After an independent retired engineer got involved, an Olathe woman feels even more confident that the city should address flooding on her property that has damaged her family’s home multiple times.
That’s because David Silverstein, the engineer, found that the city signed off on neighborhood stormwater plans that show Kate Guimbellot’s property was always designed to flood. He also found evidence that the city’s nearby work to widen College Boulevard made matters worse.
All of that leads Silverstein to conclude that her lot, as well as a neighboring one, should never have been developed.
Guimbellot said she has been frustrated over the past several years as her family has dealt with this, but now she’s just “angry.”
“They have let us down,” she said. “This is gross inadequacy in taking care of us and this neighborhood.”
The city declined to comment, citing an open tort claim — a type of civil claim that alleges one party harmed another, potentially opening the door for some kind of compensation — filed by Guimbellot and one of her neighbors. (Guimbellot says the tort claims were filed at the city’s behest, but she’s skeptical that they will help address the flooding concerns long-term.)
Her home in College Meadows has flooded 3 times
Guimbellot and her family first moved into the home in the northern Olathe College Meadows neighborhood located off College and Woodland Street in 2016, but a major rainstorm the following year led to significant flooding in their home.
Their home flooded again in 2021, and Guimbellot’s family shelled out thousands to repair the damage and had crews address some construction shortcomings — like a too-short foundation — that engineering firm HNTB found were making her home more flood-prone. Still, the home flooded a third time in 2024.
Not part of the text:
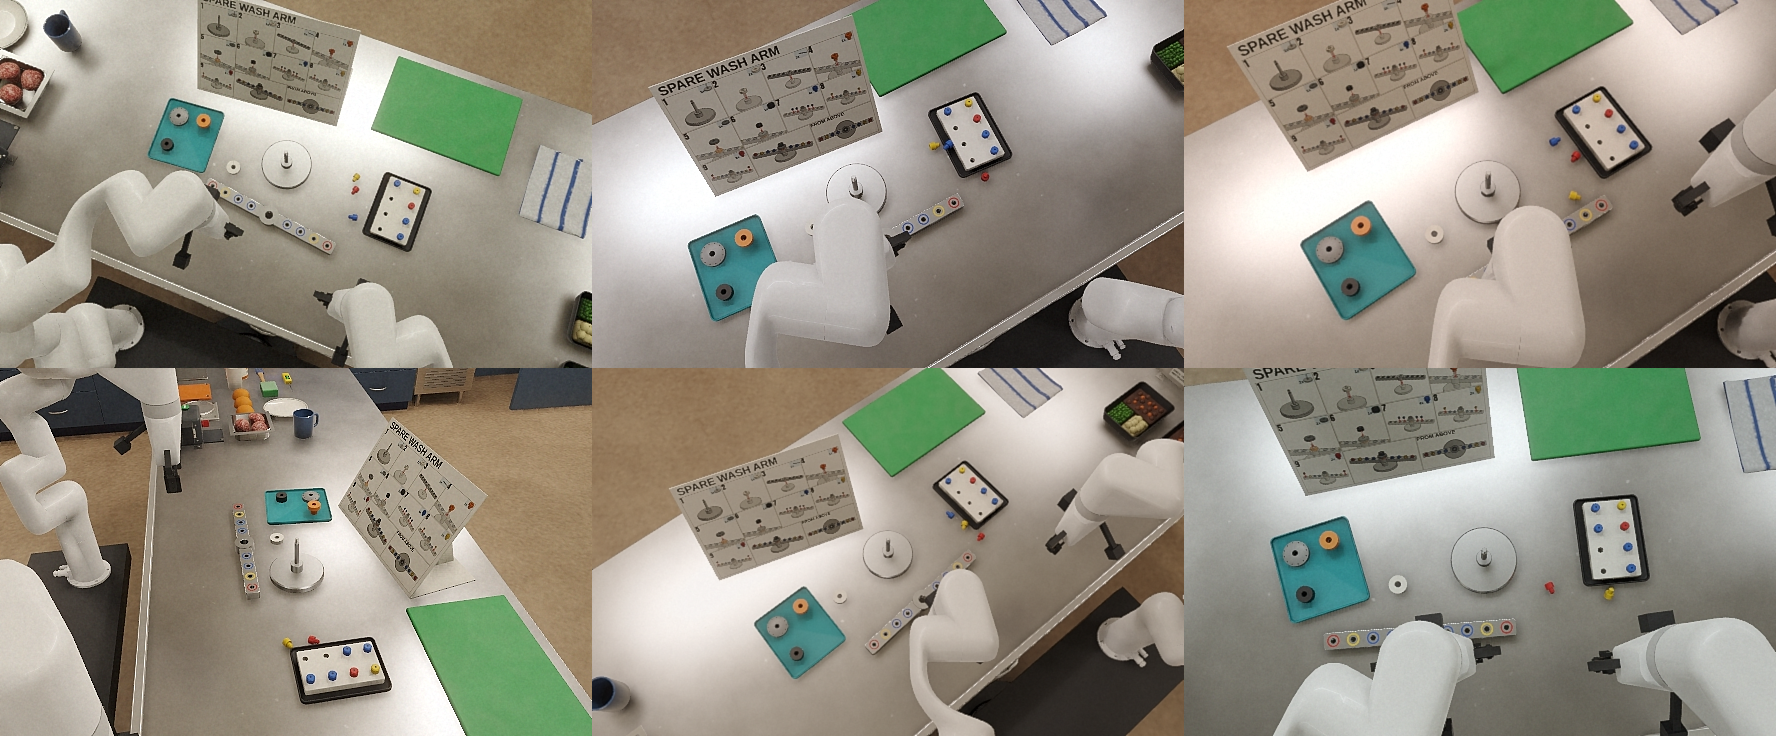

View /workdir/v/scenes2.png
Eventually, the city contracted with HNTB twice to study the stormwater issues in the College Meadows neighborhood.
The first time, in 2022, the firm identified a series of problems, including that the developer’s engineers designed the stormwater system with faulty calculations. HNTB suggested upgrading the stormwater drainage system by adding a much larger reinforced concrete box (a piece of infrastructure that lets stormwater flow under the street) to work alongside the existing undersized drain. That work was never completed.
The second time, in 2025, HNTB suggested flood-proofing the home as the primary solution, using a berm up against the house and a 5-foot-tall concrete flood wall across the backyard, though the firm warned that wouldn’t be a perfect solution.
(Read more about Guimbellot’s experiences here.)
“Never should have been built”
After seeing local news coverage of Guimbellot’s situation, Silverstein, who lives in Olathe but has experience as a city engineer in Missouri, reached out to her on social media in May.
He volunteered for free to look at the documents and plans she’d acquired related to her neighborhood and home. Silverstein also came out to her property during a rainstorm to see how the water moved through her property.
“My first inclination,” he told the Post, “was that it was clear that the entire house was located in an area where it never should have been built.”
For one thing, Silverstein said, it appears from the developer’s stormwater plans that the lot where Guimbellot’s home and the neighboring lot were located was intended to flood during large storm events (as shown on Pg 6 of Silverstein’s report embedded below).
“It was clear, based on the documents that [the developer] submitted to the city for approval, that the house and the lot were designed to flood, and that really should never have been designed that way,” Silverstein added. “[The developer was] already predicting it would flood, and it clearly has and will continue to do so unless significant changes are made.”
Silverstein also agreed with HNTB’s 2022 report that found the neighborhood stormwater plans were drawn up with faulty calculations. (As is standard in the development process, the city reviews stormwater and other infrastructure plans tied to proposed projects.)
Silverstein said he’s seen stormwater systems designed and built with bad calculations before, but he’s never seen a lot set to be developed that was designed to flood like he says Guimbellot’s was.
“That’s a recipe for disaster,” he said.
He also said that it “should have been a big red flag” to anyone with engineering experience who reviewed the plans, including city engineering staff, who sign off on these types of plans as part of the development process.
“If the person at the city was experienced and opened up that set of plans and saw that, they would have questioned, ‘Wait a minute, what’s going on here?’” Silverstein said. “I don’t know who reviewed it, what their level of expertise was, and so forth.”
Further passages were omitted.